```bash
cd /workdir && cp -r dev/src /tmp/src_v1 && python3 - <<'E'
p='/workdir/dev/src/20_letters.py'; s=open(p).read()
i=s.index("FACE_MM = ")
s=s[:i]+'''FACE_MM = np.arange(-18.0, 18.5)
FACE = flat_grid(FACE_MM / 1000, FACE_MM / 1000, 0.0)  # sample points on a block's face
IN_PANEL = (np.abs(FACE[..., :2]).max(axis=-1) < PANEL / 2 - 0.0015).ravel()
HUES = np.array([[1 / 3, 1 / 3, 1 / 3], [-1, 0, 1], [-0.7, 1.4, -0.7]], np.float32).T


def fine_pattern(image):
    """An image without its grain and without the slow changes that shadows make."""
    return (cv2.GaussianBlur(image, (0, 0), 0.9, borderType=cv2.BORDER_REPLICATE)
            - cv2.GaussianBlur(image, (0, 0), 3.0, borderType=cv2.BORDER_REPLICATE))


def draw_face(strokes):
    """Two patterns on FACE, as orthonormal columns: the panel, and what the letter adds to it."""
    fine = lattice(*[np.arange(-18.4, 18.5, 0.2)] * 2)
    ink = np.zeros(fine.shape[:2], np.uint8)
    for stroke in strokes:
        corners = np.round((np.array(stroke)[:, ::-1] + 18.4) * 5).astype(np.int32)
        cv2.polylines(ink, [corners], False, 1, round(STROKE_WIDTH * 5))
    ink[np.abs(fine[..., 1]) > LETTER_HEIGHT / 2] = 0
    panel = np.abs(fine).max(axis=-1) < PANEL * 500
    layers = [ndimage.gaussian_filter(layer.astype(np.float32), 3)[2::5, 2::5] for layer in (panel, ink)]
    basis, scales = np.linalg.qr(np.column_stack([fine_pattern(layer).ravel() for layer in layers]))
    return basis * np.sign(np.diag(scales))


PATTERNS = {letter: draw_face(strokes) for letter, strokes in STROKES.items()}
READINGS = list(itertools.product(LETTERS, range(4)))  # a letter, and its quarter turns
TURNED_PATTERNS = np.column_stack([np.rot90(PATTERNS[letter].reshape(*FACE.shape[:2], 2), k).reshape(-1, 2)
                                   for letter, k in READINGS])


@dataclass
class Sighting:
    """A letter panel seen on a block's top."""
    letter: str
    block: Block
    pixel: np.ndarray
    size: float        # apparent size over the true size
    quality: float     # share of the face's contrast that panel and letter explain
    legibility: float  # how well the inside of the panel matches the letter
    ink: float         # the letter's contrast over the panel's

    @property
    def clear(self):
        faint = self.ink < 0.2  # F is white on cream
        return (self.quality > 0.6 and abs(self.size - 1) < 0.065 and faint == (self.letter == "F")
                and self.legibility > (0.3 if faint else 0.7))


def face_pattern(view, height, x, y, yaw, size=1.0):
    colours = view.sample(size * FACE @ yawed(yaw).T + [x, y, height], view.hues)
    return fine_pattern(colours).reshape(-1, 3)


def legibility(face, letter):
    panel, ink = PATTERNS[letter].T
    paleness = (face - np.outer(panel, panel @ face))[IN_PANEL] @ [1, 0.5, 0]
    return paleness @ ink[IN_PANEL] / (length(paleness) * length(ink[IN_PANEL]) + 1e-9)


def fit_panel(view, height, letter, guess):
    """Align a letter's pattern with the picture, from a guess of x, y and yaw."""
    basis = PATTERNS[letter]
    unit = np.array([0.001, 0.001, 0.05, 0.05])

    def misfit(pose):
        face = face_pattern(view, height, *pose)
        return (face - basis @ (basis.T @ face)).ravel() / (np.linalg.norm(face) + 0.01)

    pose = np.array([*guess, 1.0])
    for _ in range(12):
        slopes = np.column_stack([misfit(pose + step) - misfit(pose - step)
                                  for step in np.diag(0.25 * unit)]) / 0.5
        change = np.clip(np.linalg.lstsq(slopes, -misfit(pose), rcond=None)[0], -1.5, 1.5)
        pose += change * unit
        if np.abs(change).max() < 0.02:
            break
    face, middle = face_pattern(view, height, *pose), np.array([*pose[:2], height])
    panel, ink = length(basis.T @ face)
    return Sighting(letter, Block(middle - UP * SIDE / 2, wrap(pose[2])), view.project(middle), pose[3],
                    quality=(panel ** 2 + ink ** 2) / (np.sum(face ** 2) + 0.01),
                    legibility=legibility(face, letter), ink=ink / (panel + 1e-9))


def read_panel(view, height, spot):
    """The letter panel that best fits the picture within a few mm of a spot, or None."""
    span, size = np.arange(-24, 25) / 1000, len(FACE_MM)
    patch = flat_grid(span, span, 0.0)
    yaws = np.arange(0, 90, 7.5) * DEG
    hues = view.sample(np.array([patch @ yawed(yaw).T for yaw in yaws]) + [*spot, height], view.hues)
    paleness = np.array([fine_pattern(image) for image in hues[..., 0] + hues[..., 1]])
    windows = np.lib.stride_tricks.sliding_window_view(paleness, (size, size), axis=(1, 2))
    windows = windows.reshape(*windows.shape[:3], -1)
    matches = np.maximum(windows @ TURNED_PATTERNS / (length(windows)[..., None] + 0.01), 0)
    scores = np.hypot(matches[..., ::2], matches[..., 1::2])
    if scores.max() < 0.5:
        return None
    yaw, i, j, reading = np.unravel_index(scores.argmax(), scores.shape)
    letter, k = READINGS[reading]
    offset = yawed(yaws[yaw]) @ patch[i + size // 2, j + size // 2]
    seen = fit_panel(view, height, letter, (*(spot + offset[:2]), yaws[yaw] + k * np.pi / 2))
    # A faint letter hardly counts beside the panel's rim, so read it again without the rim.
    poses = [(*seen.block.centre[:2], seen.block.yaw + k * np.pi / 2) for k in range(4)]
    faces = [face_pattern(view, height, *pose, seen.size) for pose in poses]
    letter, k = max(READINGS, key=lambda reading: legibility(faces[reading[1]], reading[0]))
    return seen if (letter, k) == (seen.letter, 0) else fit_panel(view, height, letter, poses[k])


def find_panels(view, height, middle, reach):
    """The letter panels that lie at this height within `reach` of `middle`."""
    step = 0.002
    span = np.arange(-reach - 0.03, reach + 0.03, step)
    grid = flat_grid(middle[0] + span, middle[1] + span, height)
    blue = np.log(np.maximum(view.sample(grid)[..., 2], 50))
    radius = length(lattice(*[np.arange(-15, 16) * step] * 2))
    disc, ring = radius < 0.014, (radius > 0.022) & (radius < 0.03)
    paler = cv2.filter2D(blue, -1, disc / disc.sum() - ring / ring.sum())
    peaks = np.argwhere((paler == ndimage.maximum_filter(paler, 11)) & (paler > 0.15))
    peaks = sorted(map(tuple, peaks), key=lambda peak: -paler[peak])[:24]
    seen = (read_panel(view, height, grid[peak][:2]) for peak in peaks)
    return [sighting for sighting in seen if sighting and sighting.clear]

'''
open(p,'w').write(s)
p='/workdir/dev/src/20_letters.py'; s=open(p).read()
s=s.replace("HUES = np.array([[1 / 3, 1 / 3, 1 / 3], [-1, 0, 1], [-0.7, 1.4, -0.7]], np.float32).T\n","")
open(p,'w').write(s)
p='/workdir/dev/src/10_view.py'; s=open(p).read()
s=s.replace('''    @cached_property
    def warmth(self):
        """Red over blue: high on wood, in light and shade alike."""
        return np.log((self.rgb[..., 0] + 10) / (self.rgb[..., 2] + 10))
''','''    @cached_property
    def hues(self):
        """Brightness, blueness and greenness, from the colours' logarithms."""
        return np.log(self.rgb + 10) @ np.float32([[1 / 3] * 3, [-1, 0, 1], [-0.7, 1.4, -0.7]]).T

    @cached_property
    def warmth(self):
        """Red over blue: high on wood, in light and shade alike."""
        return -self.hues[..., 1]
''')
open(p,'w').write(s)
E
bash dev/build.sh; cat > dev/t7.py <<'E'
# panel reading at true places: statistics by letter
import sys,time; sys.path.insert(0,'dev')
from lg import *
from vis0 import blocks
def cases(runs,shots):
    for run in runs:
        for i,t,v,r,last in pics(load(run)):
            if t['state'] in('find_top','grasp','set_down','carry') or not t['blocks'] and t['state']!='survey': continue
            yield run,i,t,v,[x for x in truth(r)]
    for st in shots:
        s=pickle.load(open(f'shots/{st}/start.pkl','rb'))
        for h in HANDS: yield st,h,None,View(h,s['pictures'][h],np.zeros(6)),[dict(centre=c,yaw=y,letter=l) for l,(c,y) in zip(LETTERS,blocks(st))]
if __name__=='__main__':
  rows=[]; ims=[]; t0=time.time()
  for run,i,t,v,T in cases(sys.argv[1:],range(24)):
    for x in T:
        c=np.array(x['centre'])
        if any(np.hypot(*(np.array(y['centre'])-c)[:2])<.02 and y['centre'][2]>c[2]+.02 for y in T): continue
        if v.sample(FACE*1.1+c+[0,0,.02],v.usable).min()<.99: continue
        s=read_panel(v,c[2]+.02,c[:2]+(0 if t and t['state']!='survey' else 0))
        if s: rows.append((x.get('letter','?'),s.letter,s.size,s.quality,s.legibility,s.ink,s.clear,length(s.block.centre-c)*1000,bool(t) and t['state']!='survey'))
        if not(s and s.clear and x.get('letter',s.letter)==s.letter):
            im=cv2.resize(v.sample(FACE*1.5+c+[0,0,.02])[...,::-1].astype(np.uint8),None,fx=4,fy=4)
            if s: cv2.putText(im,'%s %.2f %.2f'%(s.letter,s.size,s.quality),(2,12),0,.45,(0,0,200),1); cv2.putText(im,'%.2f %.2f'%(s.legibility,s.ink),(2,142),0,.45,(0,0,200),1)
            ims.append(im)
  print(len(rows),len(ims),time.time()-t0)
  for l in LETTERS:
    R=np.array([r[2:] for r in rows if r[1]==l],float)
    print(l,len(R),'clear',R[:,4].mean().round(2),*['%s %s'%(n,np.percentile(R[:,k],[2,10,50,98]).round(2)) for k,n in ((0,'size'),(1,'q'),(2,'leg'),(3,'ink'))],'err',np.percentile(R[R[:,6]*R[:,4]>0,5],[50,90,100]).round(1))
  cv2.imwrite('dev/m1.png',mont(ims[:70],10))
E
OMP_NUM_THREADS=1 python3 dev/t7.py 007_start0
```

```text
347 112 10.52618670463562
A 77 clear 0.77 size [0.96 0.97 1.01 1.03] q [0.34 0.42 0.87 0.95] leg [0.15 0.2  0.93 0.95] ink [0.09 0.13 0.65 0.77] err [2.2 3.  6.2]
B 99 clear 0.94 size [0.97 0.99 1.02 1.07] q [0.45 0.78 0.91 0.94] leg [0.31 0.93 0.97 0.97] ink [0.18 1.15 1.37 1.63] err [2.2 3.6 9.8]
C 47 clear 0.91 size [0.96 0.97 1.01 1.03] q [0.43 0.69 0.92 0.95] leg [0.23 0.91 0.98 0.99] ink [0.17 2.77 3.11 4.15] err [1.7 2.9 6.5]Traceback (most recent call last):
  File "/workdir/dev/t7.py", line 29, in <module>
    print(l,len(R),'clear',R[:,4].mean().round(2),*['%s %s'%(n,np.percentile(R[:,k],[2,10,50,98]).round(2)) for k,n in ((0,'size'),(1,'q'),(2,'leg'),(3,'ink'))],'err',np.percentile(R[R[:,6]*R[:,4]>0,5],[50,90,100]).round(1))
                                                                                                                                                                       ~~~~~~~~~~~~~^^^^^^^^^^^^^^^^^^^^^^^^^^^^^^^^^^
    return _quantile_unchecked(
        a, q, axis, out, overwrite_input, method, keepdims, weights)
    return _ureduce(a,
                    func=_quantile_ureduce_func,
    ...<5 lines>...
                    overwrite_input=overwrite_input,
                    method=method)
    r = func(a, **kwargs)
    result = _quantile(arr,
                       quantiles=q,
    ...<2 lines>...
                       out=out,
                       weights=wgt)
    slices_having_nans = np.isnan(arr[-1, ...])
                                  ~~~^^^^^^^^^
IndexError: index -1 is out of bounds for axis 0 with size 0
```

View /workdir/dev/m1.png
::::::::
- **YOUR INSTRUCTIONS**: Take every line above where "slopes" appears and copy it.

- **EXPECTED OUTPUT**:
        slopes = np.column_stack([misfit(pose + step) - misfit(pose - step)
        change = np.clip(np.linalg.lstsq(slopes, -misfit(pose), rcond=None)[0], -1.5, 1.5)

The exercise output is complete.